Digitalisierung im Alltag: Schlafen? Nur mit Cloud-Anschluss
Eigentlich ist Schlafen eine der Technologie-unabhängigsten Tätigkeiten überhaupt. Kein Wunder, dass die Industrie auf Ideen kommt – die Folgen haben.
S chlaf ist für viele Menschen ein sensibles Thema. Kommt er nicht oder ist er zu leicht, ist das Schlafzimmer zu warm oder zu kalt, zu hell oder zu dunkel, stört die Müllabfuhr zu früh oder die Party bei den Nachbarn zu spät – dann kann der Tag so richtig schlecht starten.
Aus dem Bedürfnis nach gutem Schlafgefühl hat sich mittlerweile eine ganze Industrie entwickelt: Nahrungsergänzungsmittel, ob als Tabletten oder als Fruchtgummi, sollen beim Einschlafen helfen. Sleep-Tracker analysieren die Nacht bis auf den kleinsten Schnarcher und sollen anhand der Hauttemperatur sogar die Zeitpunkte vergangener Eisprünge einschätzen können.
Und für alle, die es sich leisten können: vernetztes Bettzubehör. Matratzentemperatur und Neigungswinkel lassen sich da einstellen, sanfte Einschlafklänge abspielen oder weißes Rauschen.
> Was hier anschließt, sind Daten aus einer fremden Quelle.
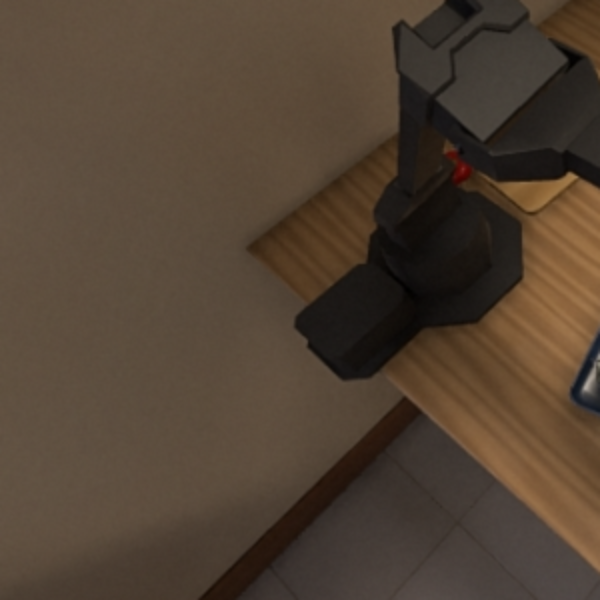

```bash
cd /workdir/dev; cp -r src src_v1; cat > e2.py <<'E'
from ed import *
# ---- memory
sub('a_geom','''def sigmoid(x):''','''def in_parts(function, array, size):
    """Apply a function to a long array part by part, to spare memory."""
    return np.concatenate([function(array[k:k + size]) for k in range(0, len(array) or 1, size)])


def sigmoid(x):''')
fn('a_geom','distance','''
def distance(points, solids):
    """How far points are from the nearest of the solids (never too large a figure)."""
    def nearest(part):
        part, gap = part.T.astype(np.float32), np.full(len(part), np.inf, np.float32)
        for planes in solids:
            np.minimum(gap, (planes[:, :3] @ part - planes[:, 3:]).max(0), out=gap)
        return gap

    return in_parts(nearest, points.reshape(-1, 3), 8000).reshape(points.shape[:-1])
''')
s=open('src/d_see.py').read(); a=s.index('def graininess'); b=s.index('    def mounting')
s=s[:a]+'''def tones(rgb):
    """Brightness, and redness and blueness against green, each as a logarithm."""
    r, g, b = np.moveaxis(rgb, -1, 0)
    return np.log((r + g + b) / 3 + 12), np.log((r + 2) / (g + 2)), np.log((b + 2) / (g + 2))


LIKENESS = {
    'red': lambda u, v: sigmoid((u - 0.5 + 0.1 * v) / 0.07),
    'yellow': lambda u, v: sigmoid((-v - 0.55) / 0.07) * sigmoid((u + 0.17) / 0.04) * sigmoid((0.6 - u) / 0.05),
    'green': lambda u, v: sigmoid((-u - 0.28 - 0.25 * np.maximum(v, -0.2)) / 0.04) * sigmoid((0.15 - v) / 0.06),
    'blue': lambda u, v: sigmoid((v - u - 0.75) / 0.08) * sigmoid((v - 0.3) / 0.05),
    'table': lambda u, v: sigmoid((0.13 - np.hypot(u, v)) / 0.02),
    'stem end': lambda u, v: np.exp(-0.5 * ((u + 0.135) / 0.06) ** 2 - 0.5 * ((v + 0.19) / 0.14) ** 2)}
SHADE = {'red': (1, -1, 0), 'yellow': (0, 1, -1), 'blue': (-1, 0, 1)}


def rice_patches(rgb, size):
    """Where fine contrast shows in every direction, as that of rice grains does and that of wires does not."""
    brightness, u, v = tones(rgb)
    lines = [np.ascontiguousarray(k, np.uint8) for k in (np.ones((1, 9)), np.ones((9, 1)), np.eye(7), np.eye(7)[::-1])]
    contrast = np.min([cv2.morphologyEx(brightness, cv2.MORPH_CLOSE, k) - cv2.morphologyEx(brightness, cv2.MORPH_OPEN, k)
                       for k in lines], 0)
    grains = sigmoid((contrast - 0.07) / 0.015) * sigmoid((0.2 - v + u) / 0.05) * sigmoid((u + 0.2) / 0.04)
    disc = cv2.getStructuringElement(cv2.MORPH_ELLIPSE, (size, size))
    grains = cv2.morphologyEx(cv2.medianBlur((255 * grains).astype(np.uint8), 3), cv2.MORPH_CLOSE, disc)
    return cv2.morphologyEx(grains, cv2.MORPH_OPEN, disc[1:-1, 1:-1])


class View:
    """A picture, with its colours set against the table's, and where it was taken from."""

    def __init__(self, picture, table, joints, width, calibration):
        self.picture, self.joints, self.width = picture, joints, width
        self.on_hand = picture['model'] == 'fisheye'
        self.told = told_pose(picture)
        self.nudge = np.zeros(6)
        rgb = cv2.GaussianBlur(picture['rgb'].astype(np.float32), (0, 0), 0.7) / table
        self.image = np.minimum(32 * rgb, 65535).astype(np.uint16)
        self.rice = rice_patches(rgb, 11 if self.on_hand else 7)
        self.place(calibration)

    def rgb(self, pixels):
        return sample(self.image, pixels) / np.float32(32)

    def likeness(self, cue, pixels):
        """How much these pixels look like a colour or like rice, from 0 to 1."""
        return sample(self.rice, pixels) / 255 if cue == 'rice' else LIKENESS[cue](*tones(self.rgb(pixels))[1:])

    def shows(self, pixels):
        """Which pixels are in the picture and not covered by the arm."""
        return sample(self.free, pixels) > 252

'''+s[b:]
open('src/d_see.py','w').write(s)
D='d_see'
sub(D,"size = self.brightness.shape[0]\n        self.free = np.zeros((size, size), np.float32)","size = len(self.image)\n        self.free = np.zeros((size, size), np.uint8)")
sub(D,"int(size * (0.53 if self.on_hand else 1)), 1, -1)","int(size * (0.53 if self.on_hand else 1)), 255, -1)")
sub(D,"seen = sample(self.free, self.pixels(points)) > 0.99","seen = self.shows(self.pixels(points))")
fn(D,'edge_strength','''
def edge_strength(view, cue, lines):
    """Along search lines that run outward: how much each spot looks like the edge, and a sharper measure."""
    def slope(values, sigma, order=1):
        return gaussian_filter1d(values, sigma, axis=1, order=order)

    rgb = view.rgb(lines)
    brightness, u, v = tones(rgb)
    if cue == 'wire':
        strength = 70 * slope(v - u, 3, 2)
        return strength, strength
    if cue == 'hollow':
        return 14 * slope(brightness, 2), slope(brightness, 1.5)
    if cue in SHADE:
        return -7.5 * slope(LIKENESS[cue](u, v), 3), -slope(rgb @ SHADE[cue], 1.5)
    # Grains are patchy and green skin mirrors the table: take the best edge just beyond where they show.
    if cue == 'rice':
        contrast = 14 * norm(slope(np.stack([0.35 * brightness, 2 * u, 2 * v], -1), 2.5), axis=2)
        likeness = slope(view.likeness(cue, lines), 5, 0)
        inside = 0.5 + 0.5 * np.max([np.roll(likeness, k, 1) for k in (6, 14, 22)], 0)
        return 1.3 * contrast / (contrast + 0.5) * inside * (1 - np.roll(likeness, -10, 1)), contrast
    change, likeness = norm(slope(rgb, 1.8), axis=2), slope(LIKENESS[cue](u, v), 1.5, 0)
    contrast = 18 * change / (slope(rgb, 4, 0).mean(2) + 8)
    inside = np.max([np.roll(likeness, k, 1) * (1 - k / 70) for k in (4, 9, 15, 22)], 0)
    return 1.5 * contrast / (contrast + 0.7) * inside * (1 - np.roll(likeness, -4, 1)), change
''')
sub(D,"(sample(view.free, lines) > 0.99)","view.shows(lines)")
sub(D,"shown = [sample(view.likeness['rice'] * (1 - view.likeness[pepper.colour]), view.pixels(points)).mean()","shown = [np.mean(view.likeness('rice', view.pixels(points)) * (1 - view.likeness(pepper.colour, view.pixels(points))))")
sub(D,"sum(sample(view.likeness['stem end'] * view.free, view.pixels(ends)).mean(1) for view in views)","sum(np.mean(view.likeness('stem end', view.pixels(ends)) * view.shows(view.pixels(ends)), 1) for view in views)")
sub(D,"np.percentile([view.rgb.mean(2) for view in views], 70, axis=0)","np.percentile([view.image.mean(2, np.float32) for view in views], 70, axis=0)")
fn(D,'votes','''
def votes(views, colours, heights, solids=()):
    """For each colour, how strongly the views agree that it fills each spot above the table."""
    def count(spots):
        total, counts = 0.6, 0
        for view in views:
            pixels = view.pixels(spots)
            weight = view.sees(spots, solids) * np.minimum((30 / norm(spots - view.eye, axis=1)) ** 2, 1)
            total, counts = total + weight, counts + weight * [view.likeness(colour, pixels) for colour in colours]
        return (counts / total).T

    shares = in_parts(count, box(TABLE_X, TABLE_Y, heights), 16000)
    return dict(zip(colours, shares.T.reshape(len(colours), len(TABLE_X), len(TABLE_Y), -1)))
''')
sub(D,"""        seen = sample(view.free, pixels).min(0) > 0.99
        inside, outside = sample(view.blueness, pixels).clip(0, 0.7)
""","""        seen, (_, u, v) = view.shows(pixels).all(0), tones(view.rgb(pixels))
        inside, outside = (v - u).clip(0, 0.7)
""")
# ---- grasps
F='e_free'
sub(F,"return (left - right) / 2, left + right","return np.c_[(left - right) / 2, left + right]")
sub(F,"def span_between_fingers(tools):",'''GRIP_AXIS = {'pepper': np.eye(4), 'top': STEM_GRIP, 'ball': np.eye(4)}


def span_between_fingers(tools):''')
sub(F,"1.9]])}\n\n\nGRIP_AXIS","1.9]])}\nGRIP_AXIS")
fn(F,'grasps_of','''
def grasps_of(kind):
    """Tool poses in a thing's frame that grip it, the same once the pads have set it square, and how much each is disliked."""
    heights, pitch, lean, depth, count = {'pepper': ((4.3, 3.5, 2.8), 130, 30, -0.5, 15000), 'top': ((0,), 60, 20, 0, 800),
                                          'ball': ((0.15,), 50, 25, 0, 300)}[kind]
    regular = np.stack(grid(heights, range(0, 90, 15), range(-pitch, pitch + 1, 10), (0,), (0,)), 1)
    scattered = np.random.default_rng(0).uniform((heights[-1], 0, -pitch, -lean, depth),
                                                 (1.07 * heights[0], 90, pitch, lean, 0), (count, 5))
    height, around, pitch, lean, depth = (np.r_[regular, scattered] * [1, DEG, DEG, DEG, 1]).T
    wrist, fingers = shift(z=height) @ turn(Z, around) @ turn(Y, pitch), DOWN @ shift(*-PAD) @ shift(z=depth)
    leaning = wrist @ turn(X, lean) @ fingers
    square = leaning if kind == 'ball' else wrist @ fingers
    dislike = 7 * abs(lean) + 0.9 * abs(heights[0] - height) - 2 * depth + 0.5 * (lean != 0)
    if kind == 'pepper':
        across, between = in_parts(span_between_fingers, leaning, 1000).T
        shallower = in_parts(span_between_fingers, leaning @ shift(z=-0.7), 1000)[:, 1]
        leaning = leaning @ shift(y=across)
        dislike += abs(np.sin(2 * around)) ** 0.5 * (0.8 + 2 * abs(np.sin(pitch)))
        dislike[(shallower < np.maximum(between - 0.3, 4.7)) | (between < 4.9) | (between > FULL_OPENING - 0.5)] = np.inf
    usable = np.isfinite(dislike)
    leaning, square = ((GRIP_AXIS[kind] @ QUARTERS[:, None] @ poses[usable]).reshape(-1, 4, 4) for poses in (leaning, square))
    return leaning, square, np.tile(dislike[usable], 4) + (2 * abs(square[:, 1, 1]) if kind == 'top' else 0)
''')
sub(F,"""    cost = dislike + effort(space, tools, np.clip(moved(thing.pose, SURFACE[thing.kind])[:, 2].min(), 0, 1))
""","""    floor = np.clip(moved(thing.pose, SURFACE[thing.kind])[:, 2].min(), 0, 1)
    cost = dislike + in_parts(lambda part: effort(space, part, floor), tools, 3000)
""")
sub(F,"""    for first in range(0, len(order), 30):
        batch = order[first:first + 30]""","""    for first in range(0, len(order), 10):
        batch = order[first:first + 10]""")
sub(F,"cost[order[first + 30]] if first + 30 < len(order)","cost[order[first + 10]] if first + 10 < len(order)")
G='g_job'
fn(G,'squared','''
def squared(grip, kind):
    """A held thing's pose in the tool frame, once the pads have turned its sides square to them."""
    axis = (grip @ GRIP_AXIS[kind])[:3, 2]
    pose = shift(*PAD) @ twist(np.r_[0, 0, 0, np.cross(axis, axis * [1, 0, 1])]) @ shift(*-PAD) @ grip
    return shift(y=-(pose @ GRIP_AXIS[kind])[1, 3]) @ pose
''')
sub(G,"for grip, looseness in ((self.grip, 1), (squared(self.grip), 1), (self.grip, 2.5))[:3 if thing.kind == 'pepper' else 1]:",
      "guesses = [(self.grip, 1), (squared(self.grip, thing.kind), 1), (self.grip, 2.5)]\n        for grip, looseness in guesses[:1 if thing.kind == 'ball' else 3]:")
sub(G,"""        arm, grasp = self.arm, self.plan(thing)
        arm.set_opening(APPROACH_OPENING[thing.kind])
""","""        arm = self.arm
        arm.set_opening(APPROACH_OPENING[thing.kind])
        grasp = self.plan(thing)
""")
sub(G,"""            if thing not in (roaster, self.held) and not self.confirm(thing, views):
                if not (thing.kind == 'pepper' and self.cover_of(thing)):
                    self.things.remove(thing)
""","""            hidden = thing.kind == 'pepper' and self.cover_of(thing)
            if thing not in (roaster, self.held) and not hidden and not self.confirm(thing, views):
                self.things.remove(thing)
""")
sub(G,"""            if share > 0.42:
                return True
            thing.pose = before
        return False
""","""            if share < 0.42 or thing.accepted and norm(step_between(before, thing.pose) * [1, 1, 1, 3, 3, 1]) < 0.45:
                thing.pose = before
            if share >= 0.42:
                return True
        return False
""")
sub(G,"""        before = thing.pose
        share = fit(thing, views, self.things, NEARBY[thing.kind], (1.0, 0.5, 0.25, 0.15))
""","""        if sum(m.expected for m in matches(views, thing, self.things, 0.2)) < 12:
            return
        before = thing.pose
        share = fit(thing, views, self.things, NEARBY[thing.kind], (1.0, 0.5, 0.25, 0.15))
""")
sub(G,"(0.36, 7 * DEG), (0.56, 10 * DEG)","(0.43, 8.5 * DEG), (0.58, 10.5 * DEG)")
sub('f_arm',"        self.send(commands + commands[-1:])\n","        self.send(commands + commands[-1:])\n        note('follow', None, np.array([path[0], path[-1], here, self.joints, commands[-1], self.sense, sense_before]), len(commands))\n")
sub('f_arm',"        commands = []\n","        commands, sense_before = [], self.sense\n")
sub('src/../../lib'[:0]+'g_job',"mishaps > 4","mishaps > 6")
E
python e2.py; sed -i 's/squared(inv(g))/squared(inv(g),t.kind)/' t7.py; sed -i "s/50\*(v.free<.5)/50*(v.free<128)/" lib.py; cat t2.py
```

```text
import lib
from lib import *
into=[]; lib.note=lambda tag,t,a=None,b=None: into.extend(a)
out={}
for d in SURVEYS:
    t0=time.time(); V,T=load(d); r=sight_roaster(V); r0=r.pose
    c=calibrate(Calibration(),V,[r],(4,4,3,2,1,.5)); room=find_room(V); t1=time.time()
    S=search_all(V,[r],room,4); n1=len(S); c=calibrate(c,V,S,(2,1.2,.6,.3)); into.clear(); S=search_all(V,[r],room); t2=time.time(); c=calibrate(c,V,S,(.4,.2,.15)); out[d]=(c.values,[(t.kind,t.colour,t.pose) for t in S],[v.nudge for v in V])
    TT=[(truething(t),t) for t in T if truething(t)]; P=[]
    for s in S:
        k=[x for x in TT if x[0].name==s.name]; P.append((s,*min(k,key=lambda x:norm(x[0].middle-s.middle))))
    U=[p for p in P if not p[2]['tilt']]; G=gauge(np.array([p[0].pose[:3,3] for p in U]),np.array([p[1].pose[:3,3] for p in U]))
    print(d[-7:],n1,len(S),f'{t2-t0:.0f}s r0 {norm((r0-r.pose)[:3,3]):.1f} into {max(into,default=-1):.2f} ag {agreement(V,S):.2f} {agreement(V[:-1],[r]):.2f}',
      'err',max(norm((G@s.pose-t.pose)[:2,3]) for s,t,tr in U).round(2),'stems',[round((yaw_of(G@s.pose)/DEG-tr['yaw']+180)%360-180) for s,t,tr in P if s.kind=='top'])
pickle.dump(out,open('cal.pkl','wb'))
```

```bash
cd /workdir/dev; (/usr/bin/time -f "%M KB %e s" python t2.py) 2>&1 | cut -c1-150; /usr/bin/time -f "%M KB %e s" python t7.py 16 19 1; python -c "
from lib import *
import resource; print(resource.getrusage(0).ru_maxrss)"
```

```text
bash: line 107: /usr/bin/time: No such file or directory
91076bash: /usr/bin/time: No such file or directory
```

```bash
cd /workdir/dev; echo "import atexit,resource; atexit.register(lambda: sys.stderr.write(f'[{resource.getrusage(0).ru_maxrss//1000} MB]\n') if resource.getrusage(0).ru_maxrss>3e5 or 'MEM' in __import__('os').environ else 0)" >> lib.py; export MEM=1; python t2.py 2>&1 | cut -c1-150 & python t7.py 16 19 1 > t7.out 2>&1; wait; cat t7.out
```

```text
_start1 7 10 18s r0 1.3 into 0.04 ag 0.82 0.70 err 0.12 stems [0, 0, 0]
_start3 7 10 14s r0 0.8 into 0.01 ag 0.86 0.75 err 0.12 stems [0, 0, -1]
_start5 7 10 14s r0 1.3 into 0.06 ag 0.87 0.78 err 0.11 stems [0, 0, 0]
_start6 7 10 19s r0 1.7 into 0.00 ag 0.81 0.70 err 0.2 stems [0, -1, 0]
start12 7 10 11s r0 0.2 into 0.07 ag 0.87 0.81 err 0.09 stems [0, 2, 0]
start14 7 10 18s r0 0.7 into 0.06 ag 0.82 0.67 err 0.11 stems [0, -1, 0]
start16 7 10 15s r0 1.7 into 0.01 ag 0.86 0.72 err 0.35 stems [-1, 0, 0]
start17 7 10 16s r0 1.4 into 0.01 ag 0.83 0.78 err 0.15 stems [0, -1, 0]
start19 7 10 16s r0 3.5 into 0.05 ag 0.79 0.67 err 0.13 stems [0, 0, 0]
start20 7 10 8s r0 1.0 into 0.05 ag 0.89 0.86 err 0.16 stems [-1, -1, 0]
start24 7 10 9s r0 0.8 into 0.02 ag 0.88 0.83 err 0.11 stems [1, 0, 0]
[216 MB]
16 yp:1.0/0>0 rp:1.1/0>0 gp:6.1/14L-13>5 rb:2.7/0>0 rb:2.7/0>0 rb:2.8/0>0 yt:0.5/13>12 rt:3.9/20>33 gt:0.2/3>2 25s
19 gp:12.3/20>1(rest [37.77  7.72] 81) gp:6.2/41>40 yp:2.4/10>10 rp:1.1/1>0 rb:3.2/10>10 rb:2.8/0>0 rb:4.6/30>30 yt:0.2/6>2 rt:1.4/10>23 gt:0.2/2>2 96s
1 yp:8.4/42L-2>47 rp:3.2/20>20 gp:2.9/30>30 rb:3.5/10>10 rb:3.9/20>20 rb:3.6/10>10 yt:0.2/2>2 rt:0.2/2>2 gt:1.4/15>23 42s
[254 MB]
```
Und am nächsten Morgen zeigt die zugehörige App, dass der Schlaf diese Nacht wieder ganz wunderbar war. Wie auch sonst, wenn man eine vierstellige Summe ausgegeben hat plus gegebenenfalls ein Abo abgeschlossen, um die Dienste in Gänze nutzen zu können.
Nun gab es leider kürzlich ein kleines Malheur. Nicht beim Bettzubehörhersteller. Sondern bei Amazon. Genauer gesagt, bei dessen Cloud-Computing-Sparte AWS. Ein Fehler in der Server-Infrastruktur legte diverse Internet-Dienste lahm. Darunter auch solche, die für die Steuerung des teuren Schlafzubehörs nötig sind.
Wer also seine Matratze gerade in eine aufrechte Sitzposition gesteuert hatte, als der Ausfall kam, musste mit dem Liegen warten, bis das Problem behoben war. Wer gerade das Bett auf eine angenehme Schlaftemperatur vorheizen wollte, konnte nur hoffen, noch irgendwo eine alte Wärmflasche zu finden. Und vielleicht haben so manche Nutzer:innen verschlafen, weil das morgendliche sanfte Wecken mit Vibrationen ausfiel – was dem guten Schlaf vermutlich nicht geschadet hat, anstehenden Terminen aber schon.
Der Fall zeigt: Bei vernetzten Haushaltsgeräten ist das Ende der Phase, in denen Firmen ehemals Analoges digital und damit Geld machen, noch nicht in Sicht. Lampen, Herde, Küchenmaschinen, Heizungen, Garagentore, Haustüren, Rollläden, Waschmaschinen, Trockner – das gibt es alles schon mit Netzanbindung. Und da geht bestimmt noch mehr: Was ist mit Wäscheständern? Obstschalen? Toiletten? Bücherregalen? Yogamatten? Moment, Korrektur – mindestens letztes gibt es schon in vernetzt. Sensoren sollen messen, ob man die Übungen korrekt ausführt, und mittels Künstlicher Intelligenz weitere Anleitungen geben. Immerhin: Yoga machen lässt sich auf der Matte auch noch, wenn das vernetzte Zubehör einen Totalausfall hat.
Die Firma, deren Kund:innen plötzlich von digital begleitetem auf analogen Schlaf umschalten mussten, schickte jedenfalls via Social Media eine Entschuldigung. Und die Ankündigung, ab sofort daran zu arbeiten, die Produkte für die Zukunft internetausfallsicher zu machen – und zwar „24/7 bis das erledigt ist“. Schlafen, das geht ja vielleicht auch danach.